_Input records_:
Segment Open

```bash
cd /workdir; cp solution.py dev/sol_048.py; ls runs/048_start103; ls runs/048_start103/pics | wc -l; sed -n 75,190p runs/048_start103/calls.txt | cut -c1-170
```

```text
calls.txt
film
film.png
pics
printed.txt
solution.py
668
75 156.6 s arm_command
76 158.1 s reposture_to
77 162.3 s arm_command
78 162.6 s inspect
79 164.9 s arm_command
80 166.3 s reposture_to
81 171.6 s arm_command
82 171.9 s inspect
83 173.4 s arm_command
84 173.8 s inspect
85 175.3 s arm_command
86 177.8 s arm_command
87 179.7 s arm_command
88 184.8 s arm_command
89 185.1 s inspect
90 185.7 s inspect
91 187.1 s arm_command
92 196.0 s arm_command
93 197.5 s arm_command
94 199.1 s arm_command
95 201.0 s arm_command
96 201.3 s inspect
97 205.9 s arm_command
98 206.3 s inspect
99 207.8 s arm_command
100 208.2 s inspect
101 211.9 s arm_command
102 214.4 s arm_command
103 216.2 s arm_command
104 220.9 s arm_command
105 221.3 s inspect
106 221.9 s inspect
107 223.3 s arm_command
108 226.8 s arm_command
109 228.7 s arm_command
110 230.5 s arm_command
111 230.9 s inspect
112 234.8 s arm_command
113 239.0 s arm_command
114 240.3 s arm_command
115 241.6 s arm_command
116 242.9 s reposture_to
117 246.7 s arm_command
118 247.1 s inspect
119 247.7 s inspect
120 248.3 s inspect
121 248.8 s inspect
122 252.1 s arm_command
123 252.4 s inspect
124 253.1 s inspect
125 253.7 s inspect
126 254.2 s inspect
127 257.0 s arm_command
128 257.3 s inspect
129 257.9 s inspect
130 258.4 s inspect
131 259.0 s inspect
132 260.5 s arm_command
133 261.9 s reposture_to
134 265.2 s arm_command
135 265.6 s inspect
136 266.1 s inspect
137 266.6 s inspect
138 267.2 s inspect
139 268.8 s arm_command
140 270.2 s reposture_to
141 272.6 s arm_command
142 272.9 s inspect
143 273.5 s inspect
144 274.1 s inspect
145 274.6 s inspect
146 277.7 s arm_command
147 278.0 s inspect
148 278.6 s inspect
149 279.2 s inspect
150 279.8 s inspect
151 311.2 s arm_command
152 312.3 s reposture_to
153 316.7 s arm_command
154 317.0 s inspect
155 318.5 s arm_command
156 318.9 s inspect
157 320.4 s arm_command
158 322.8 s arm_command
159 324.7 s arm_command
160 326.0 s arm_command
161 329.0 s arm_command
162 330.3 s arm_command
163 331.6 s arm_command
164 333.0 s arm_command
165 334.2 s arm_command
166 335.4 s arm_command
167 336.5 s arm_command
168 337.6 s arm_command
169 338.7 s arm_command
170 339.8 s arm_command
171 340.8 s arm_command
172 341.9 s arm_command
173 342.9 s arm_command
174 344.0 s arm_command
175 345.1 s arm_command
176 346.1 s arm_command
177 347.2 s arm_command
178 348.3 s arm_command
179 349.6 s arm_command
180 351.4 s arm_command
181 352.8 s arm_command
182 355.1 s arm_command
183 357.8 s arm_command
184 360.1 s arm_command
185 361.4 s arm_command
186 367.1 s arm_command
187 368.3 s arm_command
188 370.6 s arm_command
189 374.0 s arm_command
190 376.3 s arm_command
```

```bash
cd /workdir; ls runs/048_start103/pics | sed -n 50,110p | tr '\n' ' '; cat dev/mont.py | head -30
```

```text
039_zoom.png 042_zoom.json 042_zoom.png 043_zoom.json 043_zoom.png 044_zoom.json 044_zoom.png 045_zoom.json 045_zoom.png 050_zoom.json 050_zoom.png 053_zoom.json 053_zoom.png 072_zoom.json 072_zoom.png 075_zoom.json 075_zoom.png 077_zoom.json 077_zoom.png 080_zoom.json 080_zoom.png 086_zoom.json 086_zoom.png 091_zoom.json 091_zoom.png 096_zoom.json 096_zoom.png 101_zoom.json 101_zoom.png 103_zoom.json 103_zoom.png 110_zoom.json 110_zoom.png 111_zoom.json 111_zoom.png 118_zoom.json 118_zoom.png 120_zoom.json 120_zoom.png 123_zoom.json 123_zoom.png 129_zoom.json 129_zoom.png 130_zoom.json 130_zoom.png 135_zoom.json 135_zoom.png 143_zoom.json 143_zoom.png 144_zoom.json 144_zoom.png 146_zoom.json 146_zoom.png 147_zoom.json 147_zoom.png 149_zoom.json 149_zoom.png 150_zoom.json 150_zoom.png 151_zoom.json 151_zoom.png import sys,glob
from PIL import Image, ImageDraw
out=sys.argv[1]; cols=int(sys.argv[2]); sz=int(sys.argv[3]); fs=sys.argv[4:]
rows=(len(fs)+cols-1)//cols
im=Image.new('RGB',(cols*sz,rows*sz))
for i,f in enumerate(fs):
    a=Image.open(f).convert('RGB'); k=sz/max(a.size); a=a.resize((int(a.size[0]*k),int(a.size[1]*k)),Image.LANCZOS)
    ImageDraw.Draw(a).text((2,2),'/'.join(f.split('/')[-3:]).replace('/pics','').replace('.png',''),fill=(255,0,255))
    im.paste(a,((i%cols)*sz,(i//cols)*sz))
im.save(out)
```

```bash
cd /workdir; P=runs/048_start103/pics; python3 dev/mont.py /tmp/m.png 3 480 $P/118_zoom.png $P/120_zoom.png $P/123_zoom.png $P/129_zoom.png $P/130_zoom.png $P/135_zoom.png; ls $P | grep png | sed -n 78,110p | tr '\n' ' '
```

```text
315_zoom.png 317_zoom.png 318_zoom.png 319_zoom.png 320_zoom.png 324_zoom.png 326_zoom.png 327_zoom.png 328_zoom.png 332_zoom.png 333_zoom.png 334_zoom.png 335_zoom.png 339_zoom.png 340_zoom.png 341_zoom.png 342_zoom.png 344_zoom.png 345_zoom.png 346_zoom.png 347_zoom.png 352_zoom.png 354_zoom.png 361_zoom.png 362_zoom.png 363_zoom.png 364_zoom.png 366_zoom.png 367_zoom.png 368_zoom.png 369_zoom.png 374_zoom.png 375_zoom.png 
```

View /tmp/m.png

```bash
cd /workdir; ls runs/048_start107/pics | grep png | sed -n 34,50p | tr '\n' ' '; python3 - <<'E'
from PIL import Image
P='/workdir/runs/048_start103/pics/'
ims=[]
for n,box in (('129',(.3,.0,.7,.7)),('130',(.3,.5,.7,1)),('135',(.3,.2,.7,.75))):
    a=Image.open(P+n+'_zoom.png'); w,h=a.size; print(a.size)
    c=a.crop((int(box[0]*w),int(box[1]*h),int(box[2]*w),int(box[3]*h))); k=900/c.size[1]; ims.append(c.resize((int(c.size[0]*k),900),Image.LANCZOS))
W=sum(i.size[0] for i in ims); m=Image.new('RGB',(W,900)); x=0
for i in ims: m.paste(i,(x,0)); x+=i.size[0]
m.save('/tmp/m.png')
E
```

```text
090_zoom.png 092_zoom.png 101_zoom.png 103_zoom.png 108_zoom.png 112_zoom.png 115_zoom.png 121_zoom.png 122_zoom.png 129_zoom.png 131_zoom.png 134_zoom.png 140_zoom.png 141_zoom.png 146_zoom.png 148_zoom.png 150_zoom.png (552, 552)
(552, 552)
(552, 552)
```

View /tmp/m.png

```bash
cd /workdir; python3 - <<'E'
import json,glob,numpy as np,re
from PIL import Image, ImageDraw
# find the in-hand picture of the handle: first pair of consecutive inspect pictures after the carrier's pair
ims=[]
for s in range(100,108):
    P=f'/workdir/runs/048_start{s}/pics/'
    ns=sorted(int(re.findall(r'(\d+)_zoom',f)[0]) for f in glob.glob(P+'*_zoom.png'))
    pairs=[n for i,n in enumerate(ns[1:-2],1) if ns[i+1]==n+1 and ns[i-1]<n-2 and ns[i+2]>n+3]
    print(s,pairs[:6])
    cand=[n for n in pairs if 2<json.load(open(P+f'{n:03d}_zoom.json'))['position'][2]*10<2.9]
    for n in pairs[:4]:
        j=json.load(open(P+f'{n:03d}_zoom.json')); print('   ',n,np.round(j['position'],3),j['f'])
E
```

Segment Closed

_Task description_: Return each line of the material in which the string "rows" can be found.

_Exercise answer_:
rows=(len(fs)+cols-1)//cols
im=Image.new('RGB',(cols*sz,rows*sz))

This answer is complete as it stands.